British
 
    Realmente estava me dando um grande prazer estrear aquele terno que comprara há dois meses na British, a loja mais chique do centro da cidade. Comprado no crediário, que iria me sacrificar por mais longos cinco meses. Mas, tudo bem,  a ocasião não poderia ser melhor: uma entrevista de emprego para trabalhar na Cia. de Seguros Bela Vista. Com o salário eu poderia tranqüilamente pagar o tal crediário e poderia me dar ao luxo de, quem sabe, abrir uma conta permanente na British; iria ser um dos mais elegantes da cidade.
    Antes de dormir, dei uma repassada no terno, pois, desde que o comprei, ele ainda estava dentro do guarda-roupas, intacto. Coloquei o paletó sobre a cadeira de encosto alto para ir dando um caimento. A calça eu deixei no próprio cabide onde havia um brasão inglês. Coisa fina mesmo. Aproveitei, também, para dar uma engraxada nos sapatos, que estavam um pouco foscos.

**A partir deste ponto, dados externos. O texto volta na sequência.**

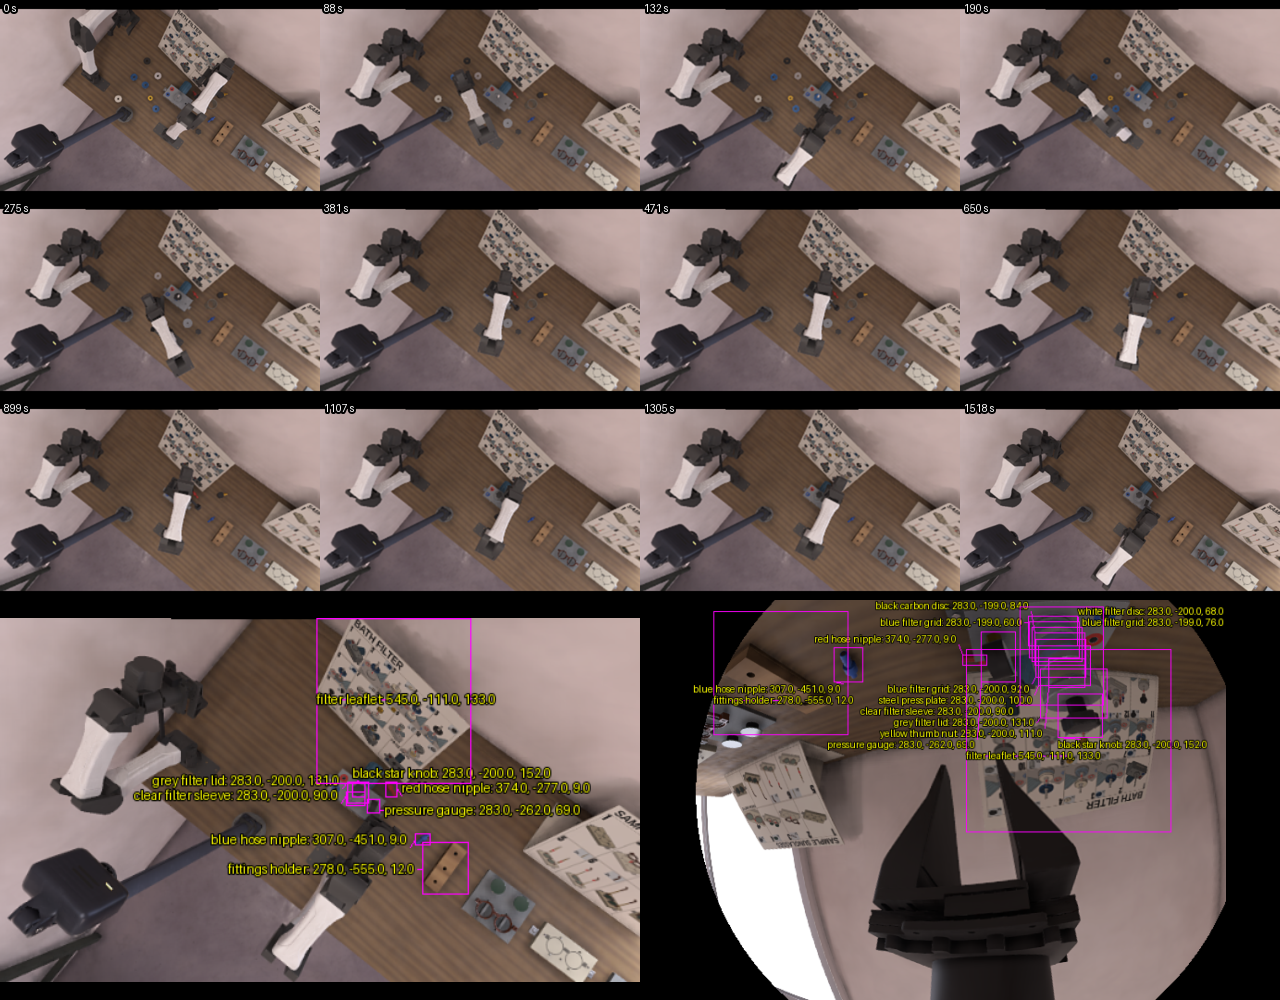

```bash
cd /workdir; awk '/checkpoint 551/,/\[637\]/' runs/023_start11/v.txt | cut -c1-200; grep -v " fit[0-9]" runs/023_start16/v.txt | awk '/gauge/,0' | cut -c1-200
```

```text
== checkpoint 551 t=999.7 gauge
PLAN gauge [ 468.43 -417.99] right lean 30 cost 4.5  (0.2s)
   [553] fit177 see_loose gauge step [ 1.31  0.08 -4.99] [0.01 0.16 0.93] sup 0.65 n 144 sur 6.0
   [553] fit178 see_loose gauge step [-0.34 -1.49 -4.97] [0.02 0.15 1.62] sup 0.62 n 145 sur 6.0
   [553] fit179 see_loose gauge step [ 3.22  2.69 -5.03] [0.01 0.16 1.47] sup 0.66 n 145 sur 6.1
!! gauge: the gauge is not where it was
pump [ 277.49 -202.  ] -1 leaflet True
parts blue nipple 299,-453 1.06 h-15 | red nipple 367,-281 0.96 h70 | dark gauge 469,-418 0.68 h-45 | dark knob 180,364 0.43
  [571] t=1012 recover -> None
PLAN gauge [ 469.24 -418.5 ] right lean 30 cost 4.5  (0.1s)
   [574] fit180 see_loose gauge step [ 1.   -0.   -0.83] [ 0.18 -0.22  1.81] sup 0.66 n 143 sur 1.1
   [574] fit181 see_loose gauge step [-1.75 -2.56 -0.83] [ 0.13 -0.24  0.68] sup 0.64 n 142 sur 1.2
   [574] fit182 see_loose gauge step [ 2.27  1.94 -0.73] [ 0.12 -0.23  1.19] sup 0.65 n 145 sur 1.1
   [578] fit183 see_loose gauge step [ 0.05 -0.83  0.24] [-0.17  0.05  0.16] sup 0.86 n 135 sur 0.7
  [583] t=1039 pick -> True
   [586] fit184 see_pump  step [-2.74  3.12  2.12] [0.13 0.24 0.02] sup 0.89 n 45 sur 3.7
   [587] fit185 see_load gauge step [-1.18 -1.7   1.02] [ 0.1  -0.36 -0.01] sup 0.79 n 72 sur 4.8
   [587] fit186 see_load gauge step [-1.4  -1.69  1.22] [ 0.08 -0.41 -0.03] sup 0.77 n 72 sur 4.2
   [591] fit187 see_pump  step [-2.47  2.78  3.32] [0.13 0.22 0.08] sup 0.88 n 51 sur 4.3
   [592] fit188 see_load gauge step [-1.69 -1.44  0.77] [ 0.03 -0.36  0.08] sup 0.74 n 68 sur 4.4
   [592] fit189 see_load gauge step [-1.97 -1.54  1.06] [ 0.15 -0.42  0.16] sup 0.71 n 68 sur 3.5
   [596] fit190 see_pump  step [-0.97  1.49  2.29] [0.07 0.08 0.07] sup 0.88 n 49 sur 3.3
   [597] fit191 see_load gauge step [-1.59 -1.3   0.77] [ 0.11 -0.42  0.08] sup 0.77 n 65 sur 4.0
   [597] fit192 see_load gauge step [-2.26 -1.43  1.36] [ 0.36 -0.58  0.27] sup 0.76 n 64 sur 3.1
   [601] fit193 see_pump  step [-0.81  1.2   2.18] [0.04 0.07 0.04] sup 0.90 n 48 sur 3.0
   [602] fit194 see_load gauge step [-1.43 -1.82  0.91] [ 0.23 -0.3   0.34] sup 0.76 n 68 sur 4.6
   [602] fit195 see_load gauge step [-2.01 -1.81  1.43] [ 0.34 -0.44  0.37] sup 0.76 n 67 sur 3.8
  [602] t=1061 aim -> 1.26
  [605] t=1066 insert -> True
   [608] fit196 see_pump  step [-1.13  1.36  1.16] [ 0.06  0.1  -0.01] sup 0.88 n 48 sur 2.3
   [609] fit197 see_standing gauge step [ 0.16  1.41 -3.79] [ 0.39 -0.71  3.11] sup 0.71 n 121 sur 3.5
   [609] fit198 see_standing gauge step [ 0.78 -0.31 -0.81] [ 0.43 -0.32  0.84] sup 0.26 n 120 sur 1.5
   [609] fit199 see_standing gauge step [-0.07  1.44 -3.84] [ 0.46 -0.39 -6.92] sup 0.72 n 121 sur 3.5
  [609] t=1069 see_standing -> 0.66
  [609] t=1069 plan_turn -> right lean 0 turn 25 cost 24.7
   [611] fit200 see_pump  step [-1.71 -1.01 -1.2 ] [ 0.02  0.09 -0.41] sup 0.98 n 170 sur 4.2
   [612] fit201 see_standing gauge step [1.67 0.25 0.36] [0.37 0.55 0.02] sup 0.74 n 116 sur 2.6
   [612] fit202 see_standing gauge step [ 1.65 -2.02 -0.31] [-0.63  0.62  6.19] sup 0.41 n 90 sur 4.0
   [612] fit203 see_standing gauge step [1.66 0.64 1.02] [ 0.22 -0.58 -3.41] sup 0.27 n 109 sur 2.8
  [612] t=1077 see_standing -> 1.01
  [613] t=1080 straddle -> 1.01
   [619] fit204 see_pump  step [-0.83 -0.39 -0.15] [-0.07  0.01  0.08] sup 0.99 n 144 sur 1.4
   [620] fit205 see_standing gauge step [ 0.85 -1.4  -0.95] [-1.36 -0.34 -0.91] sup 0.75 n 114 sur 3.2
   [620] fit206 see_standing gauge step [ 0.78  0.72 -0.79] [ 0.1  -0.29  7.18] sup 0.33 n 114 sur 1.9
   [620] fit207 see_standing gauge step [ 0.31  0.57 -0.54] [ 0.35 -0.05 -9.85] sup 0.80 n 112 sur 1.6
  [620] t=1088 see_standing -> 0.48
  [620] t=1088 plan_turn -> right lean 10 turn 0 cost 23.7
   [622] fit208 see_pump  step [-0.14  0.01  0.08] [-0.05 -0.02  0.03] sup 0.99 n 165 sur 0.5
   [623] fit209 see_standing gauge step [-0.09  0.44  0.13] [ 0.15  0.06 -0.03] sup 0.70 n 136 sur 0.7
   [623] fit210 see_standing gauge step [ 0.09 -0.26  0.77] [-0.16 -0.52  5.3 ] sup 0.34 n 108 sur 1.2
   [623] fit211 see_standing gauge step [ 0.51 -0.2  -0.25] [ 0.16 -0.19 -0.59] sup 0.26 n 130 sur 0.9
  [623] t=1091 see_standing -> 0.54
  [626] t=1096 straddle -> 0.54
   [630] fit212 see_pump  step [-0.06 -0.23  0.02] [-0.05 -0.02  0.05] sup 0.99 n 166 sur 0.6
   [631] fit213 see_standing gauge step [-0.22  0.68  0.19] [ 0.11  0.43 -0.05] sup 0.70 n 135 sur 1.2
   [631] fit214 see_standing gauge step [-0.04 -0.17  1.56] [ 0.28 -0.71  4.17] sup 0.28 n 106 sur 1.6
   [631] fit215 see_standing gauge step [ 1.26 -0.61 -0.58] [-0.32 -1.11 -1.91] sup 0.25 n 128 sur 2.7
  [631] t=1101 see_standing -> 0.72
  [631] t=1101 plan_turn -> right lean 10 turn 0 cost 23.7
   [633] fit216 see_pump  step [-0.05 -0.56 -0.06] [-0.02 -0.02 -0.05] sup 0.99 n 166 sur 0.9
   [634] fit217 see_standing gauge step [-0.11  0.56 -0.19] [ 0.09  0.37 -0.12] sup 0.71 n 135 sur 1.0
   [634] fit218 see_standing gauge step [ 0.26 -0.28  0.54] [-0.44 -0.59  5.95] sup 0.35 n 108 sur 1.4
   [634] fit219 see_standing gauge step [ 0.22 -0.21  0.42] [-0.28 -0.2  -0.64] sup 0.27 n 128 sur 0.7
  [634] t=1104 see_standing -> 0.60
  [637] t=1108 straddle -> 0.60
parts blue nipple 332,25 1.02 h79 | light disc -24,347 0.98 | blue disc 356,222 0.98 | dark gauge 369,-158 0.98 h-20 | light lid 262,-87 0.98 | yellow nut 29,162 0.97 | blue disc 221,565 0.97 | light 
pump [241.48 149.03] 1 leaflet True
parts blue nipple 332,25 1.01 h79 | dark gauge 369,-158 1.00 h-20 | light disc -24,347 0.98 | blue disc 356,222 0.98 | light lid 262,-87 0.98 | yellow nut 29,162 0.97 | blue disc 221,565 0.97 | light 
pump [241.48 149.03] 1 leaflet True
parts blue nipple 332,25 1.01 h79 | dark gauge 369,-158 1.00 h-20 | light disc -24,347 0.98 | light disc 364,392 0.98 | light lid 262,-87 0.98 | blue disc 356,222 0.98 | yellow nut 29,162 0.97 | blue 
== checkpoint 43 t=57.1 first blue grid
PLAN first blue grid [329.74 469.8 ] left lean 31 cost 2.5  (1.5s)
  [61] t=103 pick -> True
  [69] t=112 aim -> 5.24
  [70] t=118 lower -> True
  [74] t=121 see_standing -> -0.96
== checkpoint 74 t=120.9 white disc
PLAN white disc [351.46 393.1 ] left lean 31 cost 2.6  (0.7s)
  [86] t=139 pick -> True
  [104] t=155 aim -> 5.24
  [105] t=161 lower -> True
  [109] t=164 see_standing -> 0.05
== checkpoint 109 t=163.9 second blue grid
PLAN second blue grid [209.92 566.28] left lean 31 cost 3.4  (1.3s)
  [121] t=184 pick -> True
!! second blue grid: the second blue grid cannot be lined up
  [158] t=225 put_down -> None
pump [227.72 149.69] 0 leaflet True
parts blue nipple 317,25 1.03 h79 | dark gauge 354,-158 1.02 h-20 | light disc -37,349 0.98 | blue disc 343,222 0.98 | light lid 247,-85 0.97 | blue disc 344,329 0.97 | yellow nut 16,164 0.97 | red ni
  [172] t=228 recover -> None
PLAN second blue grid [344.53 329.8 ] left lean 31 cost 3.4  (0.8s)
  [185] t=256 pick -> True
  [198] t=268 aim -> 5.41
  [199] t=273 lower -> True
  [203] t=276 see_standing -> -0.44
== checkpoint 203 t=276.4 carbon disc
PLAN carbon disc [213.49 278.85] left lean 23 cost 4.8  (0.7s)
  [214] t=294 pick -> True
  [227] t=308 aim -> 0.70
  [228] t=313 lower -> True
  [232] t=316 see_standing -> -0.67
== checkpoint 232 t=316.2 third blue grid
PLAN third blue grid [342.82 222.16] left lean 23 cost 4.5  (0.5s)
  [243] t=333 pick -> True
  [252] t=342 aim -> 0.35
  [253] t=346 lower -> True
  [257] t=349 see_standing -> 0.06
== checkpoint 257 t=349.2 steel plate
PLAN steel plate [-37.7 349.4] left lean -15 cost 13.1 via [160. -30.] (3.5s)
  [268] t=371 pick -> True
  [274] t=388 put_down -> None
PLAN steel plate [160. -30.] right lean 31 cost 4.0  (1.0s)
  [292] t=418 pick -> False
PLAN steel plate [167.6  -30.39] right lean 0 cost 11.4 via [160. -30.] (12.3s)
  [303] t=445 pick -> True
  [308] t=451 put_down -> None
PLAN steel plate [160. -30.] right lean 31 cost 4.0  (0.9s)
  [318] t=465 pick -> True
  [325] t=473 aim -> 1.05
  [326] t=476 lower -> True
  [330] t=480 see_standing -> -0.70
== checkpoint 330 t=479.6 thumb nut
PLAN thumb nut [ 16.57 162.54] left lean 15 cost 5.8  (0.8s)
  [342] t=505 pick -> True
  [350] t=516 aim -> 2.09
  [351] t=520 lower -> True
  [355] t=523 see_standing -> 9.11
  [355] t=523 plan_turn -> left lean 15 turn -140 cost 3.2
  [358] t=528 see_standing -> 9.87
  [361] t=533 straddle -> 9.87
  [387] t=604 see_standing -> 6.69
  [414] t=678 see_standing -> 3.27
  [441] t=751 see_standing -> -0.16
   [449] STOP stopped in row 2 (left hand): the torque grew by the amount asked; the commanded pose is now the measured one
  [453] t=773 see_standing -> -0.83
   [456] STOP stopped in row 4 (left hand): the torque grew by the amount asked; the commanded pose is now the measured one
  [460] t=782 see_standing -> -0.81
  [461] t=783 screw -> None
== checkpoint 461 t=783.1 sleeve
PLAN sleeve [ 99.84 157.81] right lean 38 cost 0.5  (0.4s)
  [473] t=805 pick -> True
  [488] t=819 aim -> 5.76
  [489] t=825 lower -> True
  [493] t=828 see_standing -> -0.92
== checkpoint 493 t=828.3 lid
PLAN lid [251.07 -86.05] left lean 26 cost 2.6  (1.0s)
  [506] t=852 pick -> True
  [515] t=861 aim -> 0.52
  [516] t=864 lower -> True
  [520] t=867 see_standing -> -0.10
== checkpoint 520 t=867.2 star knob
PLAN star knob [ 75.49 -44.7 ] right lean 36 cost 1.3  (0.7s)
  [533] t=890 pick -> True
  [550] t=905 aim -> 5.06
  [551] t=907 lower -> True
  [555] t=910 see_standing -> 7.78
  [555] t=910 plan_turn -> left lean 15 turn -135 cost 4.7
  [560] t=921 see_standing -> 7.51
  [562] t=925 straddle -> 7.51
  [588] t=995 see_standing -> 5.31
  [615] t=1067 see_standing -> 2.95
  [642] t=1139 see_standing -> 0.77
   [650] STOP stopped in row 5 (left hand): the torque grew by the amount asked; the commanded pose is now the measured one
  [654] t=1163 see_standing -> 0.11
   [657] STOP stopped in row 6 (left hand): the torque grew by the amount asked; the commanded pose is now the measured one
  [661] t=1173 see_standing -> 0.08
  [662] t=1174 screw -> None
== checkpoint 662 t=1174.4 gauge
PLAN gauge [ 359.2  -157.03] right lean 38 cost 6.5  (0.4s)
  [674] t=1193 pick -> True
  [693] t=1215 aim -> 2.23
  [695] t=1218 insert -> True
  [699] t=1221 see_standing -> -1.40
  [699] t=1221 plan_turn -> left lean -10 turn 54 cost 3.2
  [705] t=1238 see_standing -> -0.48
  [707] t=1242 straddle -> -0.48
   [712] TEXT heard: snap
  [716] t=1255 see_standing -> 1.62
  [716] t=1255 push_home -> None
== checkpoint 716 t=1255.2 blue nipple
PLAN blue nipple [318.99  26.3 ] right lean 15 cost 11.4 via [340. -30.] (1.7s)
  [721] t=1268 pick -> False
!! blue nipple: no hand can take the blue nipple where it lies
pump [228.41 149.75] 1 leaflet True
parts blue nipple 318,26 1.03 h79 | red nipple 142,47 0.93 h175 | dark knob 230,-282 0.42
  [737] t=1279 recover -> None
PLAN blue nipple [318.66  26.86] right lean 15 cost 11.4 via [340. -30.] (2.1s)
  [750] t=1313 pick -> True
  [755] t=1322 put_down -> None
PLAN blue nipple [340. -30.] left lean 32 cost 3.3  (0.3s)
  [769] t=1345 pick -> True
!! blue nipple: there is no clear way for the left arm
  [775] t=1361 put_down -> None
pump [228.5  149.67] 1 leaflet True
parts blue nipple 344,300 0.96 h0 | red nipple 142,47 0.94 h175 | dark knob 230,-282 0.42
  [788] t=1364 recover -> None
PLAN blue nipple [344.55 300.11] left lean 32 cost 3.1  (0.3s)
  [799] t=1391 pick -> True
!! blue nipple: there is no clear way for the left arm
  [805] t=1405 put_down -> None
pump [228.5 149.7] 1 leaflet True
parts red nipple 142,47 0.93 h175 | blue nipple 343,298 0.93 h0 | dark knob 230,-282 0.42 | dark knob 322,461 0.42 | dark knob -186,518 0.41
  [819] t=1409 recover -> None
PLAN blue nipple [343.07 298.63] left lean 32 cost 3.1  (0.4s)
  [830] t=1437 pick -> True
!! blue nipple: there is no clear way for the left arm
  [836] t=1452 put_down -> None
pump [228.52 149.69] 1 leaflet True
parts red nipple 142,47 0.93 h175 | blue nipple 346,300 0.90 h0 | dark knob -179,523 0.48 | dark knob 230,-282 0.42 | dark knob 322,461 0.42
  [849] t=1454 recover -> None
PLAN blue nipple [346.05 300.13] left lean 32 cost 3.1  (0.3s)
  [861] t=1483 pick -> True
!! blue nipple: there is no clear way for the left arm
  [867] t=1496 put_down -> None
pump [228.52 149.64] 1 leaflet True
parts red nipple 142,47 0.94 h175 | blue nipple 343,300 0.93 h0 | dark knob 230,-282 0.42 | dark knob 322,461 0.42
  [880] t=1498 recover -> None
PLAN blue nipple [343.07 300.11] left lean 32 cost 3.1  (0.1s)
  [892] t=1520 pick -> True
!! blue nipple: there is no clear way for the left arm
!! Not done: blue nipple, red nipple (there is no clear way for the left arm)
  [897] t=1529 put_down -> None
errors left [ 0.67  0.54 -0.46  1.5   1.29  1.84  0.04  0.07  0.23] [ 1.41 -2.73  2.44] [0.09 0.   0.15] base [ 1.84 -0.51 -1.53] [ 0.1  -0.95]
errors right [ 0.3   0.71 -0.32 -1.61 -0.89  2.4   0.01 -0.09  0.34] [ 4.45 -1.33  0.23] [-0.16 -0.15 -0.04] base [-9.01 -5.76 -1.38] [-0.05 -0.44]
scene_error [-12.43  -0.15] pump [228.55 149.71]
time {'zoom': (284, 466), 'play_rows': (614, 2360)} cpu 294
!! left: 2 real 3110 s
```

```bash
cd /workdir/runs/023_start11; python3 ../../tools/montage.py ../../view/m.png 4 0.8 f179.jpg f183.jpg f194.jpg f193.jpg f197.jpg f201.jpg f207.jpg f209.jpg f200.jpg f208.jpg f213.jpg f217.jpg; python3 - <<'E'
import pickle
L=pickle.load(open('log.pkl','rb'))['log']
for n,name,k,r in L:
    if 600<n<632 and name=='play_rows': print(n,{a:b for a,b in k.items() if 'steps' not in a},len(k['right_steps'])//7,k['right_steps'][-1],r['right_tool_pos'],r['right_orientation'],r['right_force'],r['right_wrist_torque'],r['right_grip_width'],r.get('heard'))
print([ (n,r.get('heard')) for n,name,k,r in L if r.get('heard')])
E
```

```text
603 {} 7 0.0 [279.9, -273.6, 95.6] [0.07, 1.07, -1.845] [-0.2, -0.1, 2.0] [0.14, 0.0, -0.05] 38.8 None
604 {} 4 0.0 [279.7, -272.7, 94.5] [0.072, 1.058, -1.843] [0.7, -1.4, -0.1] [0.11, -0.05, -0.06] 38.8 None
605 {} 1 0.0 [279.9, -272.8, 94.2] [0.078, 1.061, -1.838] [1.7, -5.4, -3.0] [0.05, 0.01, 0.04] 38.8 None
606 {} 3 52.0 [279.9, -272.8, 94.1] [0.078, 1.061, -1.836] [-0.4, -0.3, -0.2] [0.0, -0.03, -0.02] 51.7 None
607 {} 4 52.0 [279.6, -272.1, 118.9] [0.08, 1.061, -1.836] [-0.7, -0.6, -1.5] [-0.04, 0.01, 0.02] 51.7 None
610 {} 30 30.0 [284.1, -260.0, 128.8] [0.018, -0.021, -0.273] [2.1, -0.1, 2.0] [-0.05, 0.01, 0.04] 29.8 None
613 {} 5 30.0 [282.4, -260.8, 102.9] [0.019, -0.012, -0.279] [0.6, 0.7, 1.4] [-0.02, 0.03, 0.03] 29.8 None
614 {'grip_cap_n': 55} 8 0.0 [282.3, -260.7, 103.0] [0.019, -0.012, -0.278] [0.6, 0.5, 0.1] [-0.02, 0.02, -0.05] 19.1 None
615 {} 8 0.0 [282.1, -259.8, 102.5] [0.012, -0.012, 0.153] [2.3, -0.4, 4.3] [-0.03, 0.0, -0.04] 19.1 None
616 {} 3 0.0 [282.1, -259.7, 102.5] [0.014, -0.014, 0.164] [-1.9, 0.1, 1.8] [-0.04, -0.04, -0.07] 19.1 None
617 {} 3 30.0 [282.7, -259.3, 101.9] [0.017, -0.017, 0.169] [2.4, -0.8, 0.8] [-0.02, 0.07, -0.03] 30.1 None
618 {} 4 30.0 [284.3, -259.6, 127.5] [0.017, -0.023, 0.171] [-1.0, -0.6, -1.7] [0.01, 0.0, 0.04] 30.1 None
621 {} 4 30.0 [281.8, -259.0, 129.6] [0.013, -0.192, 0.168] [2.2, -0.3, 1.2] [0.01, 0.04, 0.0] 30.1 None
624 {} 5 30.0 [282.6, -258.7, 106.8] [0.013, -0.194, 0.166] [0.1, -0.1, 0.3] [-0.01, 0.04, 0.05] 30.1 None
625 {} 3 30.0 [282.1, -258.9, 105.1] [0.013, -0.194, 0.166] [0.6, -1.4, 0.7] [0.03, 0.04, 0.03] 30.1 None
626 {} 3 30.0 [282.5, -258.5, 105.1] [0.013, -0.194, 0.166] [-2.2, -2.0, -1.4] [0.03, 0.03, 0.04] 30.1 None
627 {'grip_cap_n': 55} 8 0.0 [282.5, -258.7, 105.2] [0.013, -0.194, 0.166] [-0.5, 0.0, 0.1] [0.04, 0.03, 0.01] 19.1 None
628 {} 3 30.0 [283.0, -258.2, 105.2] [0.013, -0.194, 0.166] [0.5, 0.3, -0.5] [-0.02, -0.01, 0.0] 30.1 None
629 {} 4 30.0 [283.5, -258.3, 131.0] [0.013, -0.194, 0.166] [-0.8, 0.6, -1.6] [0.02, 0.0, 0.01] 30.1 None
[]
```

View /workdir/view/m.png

    Acordei cedo no outro dia, às seis horas. O meu compromisso era às nove e trinta, mas tinha que fazer os preparativos para me sair bonito na entrevista. Tomei um bom banho, com sabonete glicerinado e fiz a barba com capricho, o que era coisa rara. Usei até colônia pós barba, para dar um toque especial. Fiz um lanche rápido, mas reforçado, pois não podia me apresentar com cara de esfomeado. Tinha de honrar o nível do terno. Após o café escovei os dentes e fiz um gargarejo com Água de Jasmim, para manter o bom hálito, mesmo que, para prevenir, eu estivesse levando algumas balas Mentinha dentro do bolso do paletó. Comecei, então, os preparativos do vestir. Peguei minha cueca de seda chinesa e iniciei por ela e pela calça cuidadosamente retirada do cabide do brasão. Peguei uma meia e, ao calçá-la, vi que havia um pequeno desfiado na lateral interna do pé direito.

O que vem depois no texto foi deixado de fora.